- Born: Peter Newton Ford 5 February 1945 (age 81) Los Angeles, California, U.S.
- Occupations: Actor; singer;
- Years active: 1970–present
- Spouse: Lynda Gunderson ​(m. 1970)​
- Children: 3
- Parents: Glenn Ford (father); Eleanor Powell (mother);

= Peter Ford (actor) =

American actor

Peter Newton Ford (born February 5, 1945) is an American retired actor, singer, and former President and Co-Founder of Blackoak Development Company.

== Early life ==
Ford was born in Los Angeles, California, the son of Canadian-American actor Glenn Ford and American actress-dancer Eleanor Powell. As a child, Ford's interest in rock and roll music inadvertently contributed to "Rock Around the Clock" being chosen as the title track for Blackboard Jungle. Ford graduated from Chadwick High School in Palos Verdes, California in 1962, received an Associate of Arts degree from Santa Monica College in 1966, and graduated, cum laude, from the University of Southern California in 1968 with a B.A. degree in English. While attending the University of Southern California, Ford met his future wife, Lynda Gundersen. Ford was accepted to the University of Southern California School of Law, but chose instead to work as an actor and singer.

== Career ==

=== Musical career ===
Originally under contract to Capitol Records, Ford was mentored by Nat "King" Cole. Later, recording for Philips Records the release of his singles, "Don't Keep It To Yourself"/"Blue Ribbons" which were noted in Billboard's Pop Spotlight's Top 60, resulting in the song's appearance on many teen music television shows of the era, including American Bandstand, Hullabaloo and Ninth Street West.

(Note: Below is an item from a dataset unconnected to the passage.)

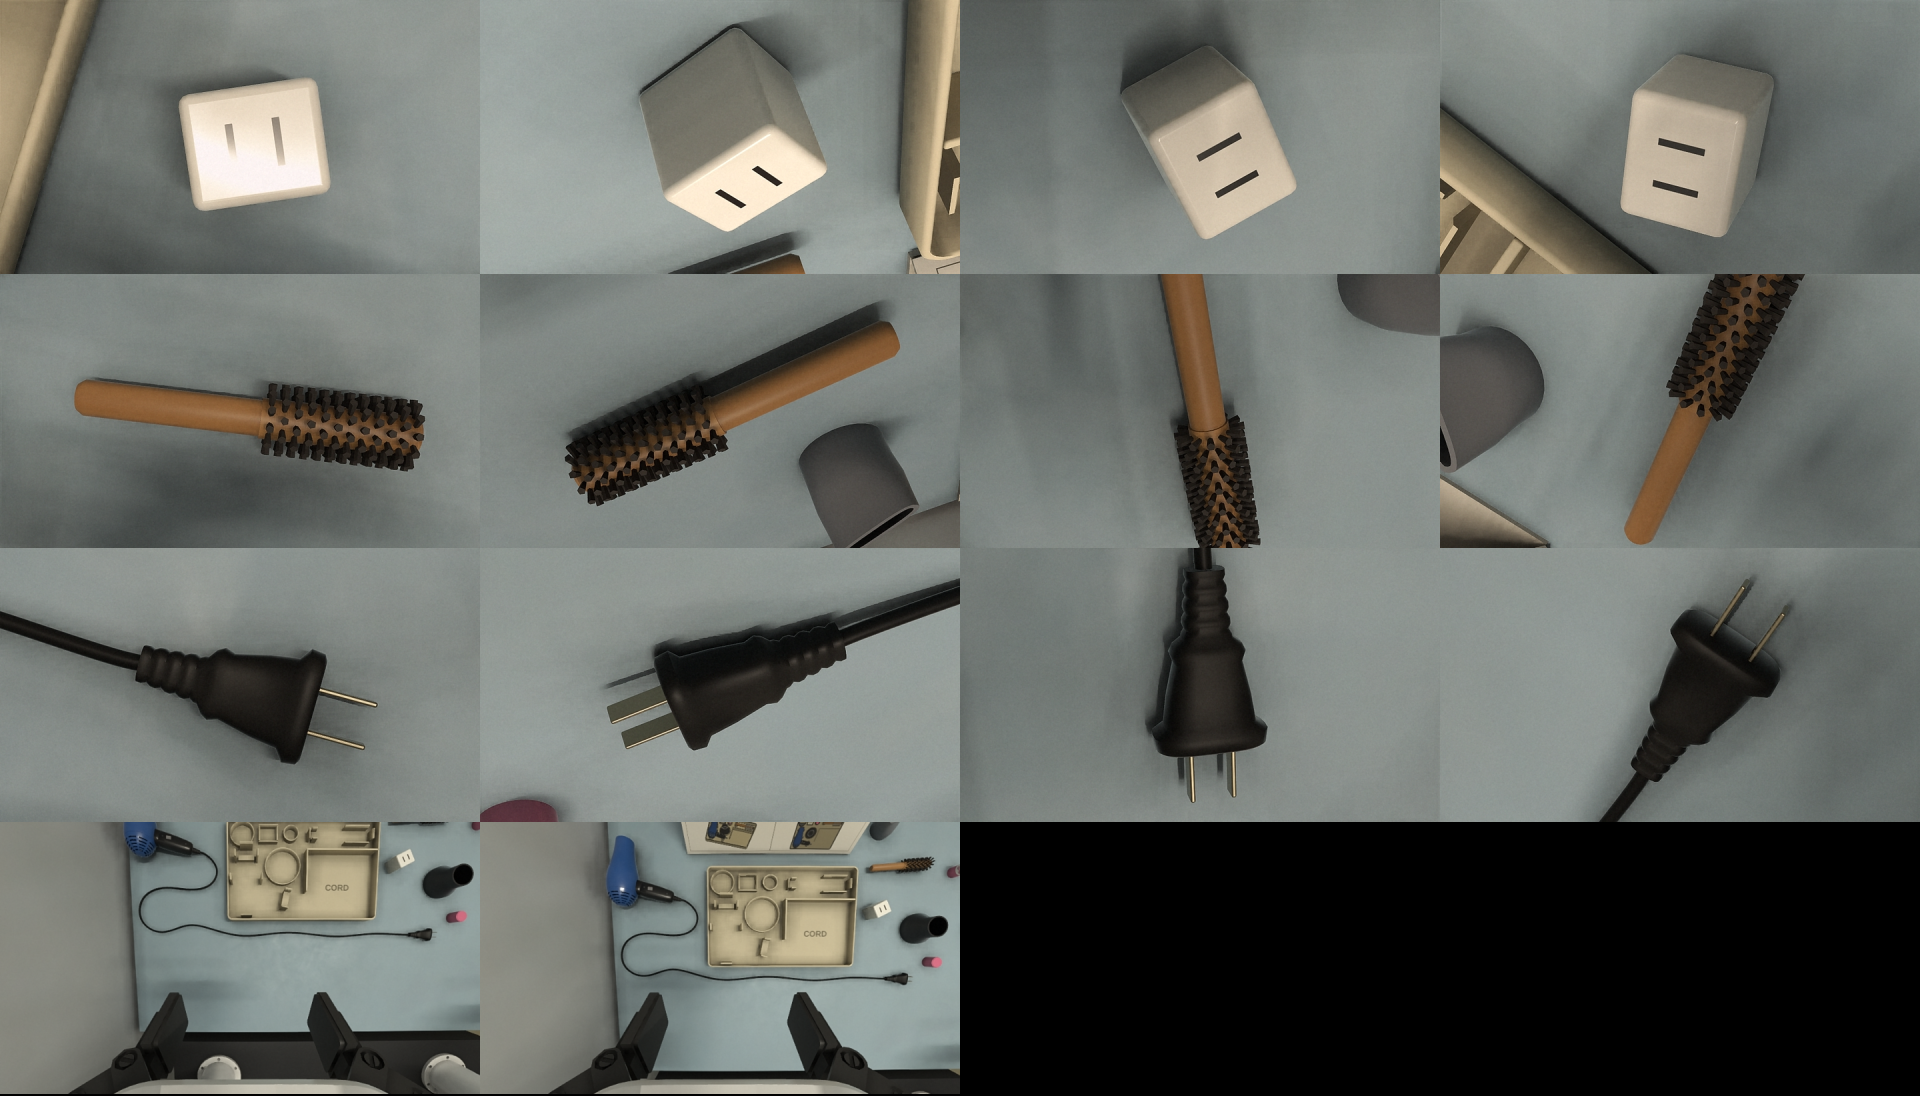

He eventually formed his own group, The Creations, which appeared in various local clubs, as well as the Whisky a Go Go in West Hollywood and the El Cortez Club in Las Vegas.

=== Acting ===
Ford also worked on nearly two dozen film projects as an actor and dialogue director. The first was Gilda where director Charles Vidor used Ford's photo to represent Johnny Farrell (Glenn's role in the film) as a child.
Ford's first speaking role was in The Gazebo in 1959, co-starring Debbie Reynolds. He also appeared in Pocketful of Miracles, Dear Heart, Advance to the Rear, Fate is the Hunter, and The Rounders.

In the early 1970s, Ford began working at Fox and was cast as a series regular and dialogue director for Cade's County, which starred his father Glenn Ford, playing forensic lab deputy Pete Odom. After Cade's County ended, Ford joined the Photo Unit of the Los Angeles County Sheriff's Department as a Reserve Deputy, rising to the rank of Lieutenant before retiring in 1996.

=== Building ===
In the mid-1970s, Ford and his wife Lynda began remodeling and selling homes.

Ford's first major home building commission was for producer Walter Coblenz, producer of All the President's Men and The Onion Field. He took a partner into his company and formed Blackoak Development Company. Ford went on to build and remodel homes for many clients involved in the film and television industry: producer Steve Tisch, actress Mary Kay Place, producer Jerry Belson, super agent Jeff Berg, producer Don Simpson, writers Chuck Shyer and Nancy Meyers, actress Jo Beth Williams, health guru Richard Simmons, actress Sally Kellerman, and Blake Edwards and Julie Andrews.

In 1989, Ford took over the building company and operated it as a sole proprietorship until his retirement from building in 1996. Blackoak/Ford was a respected custom residential construction firm. His work has been published in architectural magazines throughout the world, most notably the Schnabel House, designed by architect Frank Gehry. It was noted by Architectural Digest as "one of the greatest houses of the 20th century".

== Personal life ==
Ford married Lynda Gunderson (b. 1946) in 1970.

Ford and Lynda have three children: Aubrey Newton Ford (b. 1977), Ryan Welsie Ford (b. 1984) and Eleanor Powell Ford (b. 1988).

=== Hobbies and interests ===
Ford is a student and collector of Native American culture who harbors an interest in genealogical research, with membership in the General Society of Mayflower Descendants, Society of Colonial Wars, Society of the Sons of the Revolution, The Baronial Order of the Magna Charta, the Order of the Crusades (with 11 Crusaders in his direct line), the Crown of Charlemagne (Charlemagne is Ford's 38th Great Grandfather) and The Order of Founders and Patriots of America.

He also collects movie memorabilia from Hollywood's Golden Age, and maintains The Glenn Ford and Eleanor Powell Library and Archives and as a writer, he has published numerous articles. Ford's various interests led him to KIEV-AM 870 radio, where for nearly three years in the late 1990s he hosted a weekly nighttime political talk show in Los Angeles, The Peter Ford Show.

Ford is also the author of Glenn Ford: A Life, a biography of his father published by the University of Wisconsin Press.

Ford and his wife Lynda currently reside in Bigfork, Montana.